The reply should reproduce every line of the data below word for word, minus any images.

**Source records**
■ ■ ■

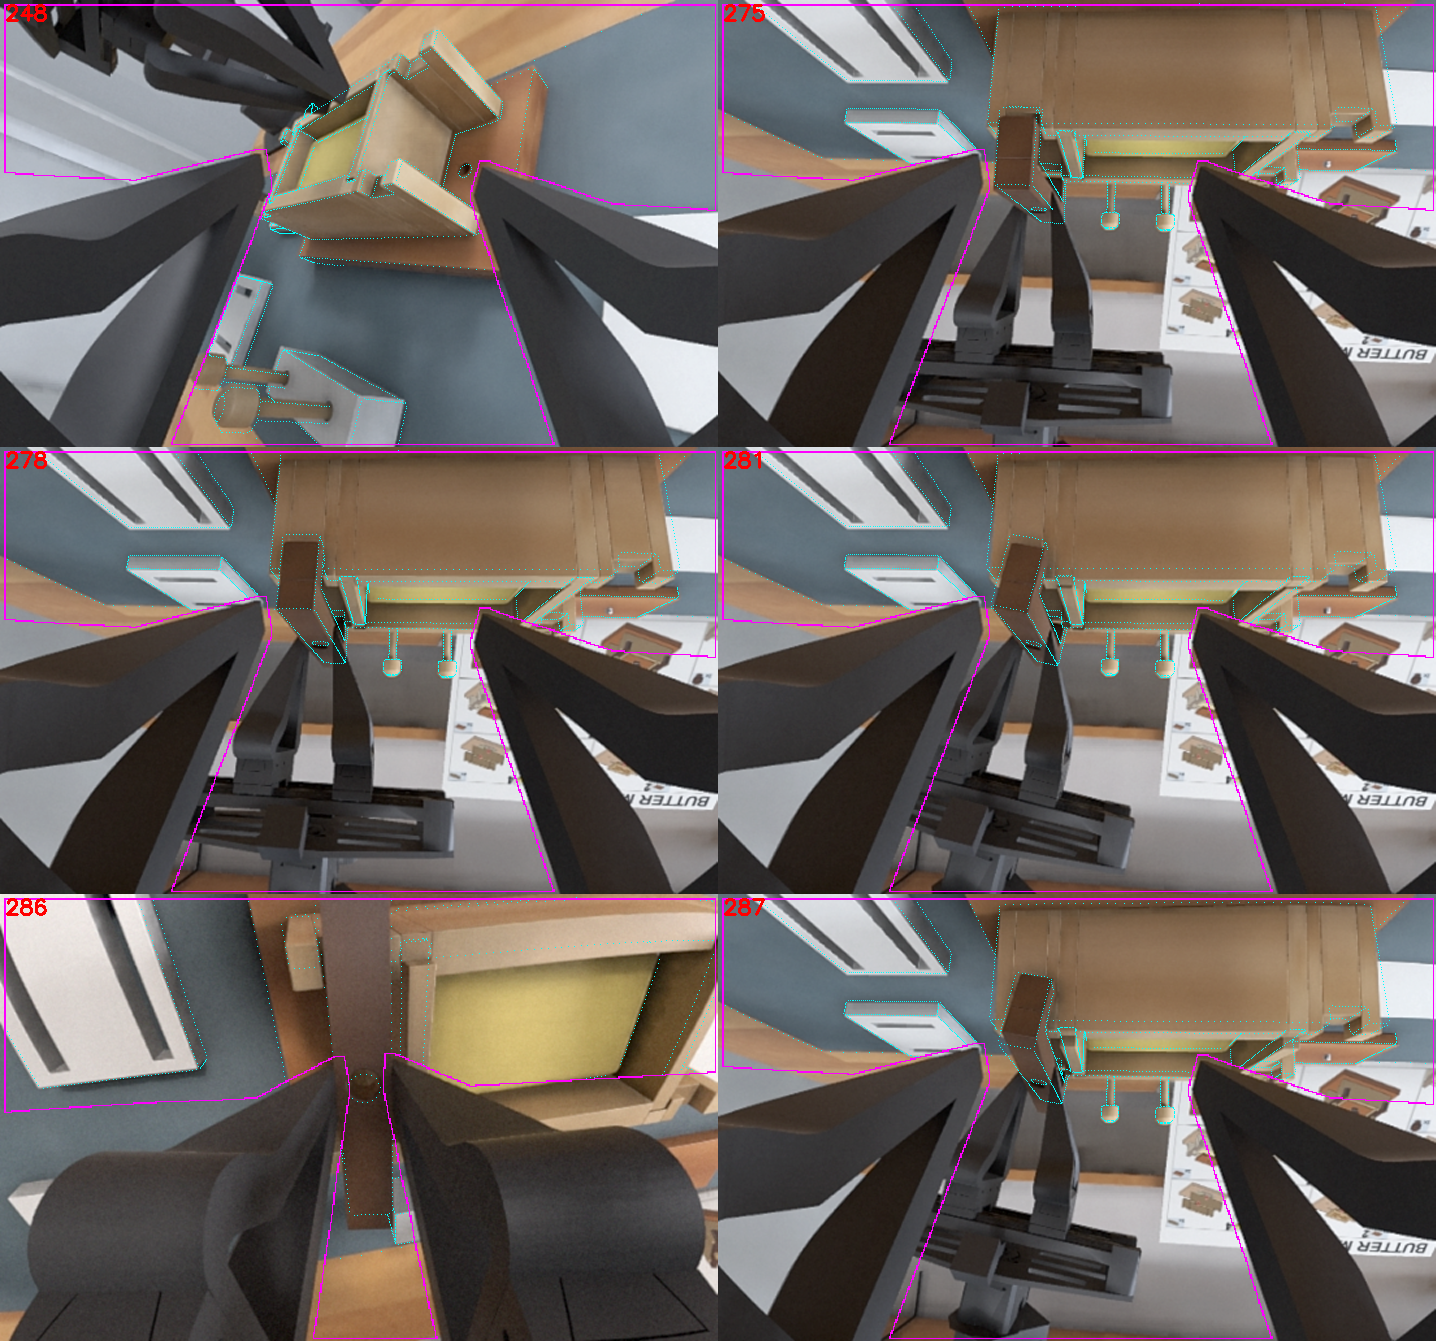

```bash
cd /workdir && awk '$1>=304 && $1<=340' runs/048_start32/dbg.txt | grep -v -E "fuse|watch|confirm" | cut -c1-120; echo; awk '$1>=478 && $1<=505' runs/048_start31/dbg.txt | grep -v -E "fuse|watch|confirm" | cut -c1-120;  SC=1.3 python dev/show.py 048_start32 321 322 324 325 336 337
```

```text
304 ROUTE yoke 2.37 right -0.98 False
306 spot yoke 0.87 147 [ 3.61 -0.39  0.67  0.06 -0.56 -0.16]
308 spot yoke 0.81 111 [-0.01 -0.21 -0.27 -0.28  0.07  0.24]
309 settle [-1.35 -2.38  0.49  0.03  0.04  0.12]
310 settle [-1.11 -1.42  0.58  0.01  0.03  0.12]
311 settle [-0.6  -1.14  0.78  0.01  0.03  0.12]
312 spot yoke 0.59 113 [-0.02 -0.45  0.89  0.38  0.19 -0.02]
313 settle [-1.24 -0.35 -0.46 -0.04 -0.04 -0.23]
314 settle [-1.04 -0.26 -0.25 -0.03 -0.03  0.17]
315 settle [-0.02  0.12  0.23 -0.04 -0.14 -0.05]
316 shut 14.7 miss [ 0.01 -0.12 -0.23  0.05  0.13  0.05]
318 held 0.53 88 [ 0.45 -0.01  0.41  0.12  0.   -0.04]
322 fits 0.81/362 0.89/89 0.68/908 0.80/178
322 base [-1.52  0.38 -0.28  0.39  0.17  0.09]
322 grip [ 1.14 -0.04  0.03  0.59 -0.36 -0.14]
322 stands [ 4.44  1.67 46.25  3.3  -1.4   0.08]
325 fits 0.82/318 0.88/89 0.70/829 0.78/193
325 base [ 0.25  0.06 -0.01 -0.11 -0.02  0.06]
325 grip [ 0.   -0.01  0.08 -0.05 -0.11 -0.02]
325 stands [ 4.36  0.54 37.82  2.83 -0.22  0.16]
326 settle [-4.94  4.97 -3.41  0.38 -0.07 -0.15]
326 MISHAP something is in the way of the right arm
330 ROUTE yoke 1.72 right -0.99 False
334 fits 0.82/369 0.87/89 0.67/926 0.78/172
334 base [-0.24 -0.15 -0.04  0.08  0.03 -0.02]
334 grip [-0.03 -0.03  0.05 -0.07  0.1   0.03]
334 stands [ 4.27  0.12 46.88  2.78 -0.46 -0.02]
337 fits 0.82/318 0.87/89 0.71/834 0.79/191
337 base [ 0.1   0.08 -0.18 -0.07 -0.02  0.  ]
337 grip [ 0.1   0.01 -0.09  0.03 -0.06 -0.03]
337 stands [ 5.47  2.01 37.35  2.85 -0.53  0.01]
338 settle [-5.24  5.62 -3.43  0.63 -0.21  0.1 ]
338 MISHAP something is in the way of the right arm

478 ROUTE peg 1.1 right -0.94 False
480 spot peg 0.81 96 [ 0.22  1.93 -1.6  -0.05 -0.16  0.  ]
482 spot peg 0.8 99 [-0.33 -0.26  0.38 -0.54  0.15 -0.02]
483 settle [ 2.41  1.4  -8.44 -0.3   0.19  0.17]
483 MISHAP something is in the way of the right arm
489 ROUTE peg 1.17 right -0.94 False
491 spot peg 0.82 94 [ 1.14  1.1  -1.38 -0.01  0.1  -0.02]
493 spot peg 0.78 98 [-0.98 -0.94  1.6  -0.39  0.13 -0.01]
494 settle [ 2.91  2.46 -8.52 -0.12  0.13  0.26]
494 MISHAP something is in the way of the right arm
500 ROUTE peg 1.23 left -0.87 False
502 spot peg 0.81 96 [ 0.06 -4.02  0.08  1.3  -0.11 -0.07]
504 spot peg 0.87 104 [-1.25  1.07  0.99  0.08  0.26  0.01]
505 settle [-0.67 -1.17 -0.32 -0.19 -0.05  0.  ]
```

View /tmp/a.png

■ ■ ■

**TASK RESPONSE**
```bash
cd /workdir && awk '$1>=304 && $1<=340' runs/048_start32/dbg.txt | grep -v -E "fuse|watch|confirm" | cut -c1-120; echo; awk '$1>=478 && $1<=505' runs/048_start31/dbg.txt | grep -v -E "fuse|watch|confirm" | cut -c1-120;  SC=1.3 python dev/show.py 048_start32 321 322 324 325 336 337
```

```text
304 ROUTE yoke 2.37 right -0.98 False
306 spot yoke 0.87 147 [ 3.61 -0.39  0.67  0.06 -0.56 -0.16]
308 spot yoke 0.81 111 [-0.01 -0.21 -0.27 -0.28  0.07  0.24]
309 settle [-1.35 -2.38  0.49  0.03  0.04  0.12]
310 settle [-1.11 -1.42  0.58  0.01  0.03  0.12]
311 settle [-0.6  -1.14  0.78  0.01  0.03  0.12]
312 spot yoke 0.59 113 [-0.02 -0.45  0.89  0.38  0.19 -0.02]
313 settle [-1.24 -0.35 -0.46 -0.04 -0.04 -0.23]
314 settle [-1.04 -0.26 -0.25 -0.03 -0.03  0.17]
315 settle [-0.02  0.12  0.23 -0.04 -0.14 -0.05]
316 shut 14.7 miss [ 0.01 -0.12 -0.23  0.05  0.13  0.05]
318 held 0.53 88 [ 0.45 -0.01  0.41  0.12  0.   -0.04]
322 fits 0.81/362 0.89/89 0.68/908 0.80/178
322 base [-1.52  0.38 -0.28  0.39  0.17  0.09]
322 grip [ 1.14 -0.04  0.03  0.59 -0.36 -0.14]
322 stands [ 4.44  1.67 46.25  3.3  -1.4   0.08]
325 fits 0.82/318 0.88/89 0.70/829 0.78/193
325 base [ 0.25  0.06 -0.01 -0.11 -0.02  0.06]
325 grip [ 0.   -0.01  0.08 -0.05 -0.11 -0.02]
325 stands [ 4.36  0.54 37.82  2.83 -0.22  0.16]
326 settle [-4.94  4.97 -3.41  0.38 -0.07 -0.15]
326 MISHAP something is in the way of the right arm
330 ROUTE yoke 1.72 right -0.99 False
334 fits 0.82/369 0.87/89 0.67/926 0.78/172
334 base [-0.24 -0.15 -0.04  0.08  0.03 -0.02]
334 grip [-0.03 -0.03  0.05 -0.07  0.1   0.03]
334 stands [ 4.27  0.12 46.88  2.78 -0.46 -0.02]
337 fits 0.82/318 0.87/89 0.71/834 0.79/191
337 base [ 0.1   0.08 -0.18 -0.07 -0.02  0.  ]
337 grip [ 0.1   0.01 -0.09  0.03 -0.06 -0.03]
337 stands [ 5.47  2.01 37.35  2.85 -0.53  0.01]
338 settle [-5.24  5.62 -3.43  0.63 -0.21  0.1 ]
338 MISHAP something is in the way of the right arm

478 ROUTE peg 1.1 right -0.94 False
480 spot peg 0.81 96 [ 0.22  1.93 -1.6  -0.05 -0.16  0.  ]
482 spot peg 0.8 99 [-0.33 -0.26  0.38 -0.54  0.15 -0.02]
483 settle [ 2.41  1.4  -8.44 -0.3   0.19  0.17]
483 MISHAP something is in the way of the right arm
489 ROUTE peg 1.17 right -0.94 False
491 spot peg 0.82 94 [ 1.14  1.1  -1.38 -0.01  0.1  -0.02]
493 spot peg 0.78 98 [-0.98 -0.94  1.6  -0.39  0.13 -0.01]
494 settle [ 2.91  2.46 -8.52 -0.12  0.13  0.26]
494 MISHAP something is in the way of the right arm
500 ROUTE peg 1.23 left -0.87 False
502 spot peg 0.81 96 [ 0.06 -4.02  0.08  1.3  -0.11 -0.07]
504 spot peg 0.87 104 [-1.25  1.07  0.99  0.08  0.26  0.01]
505 settle [-0.67 -1.17 -0.32 -0.19 -0.05  0.  ]
```

View /tmp/a.png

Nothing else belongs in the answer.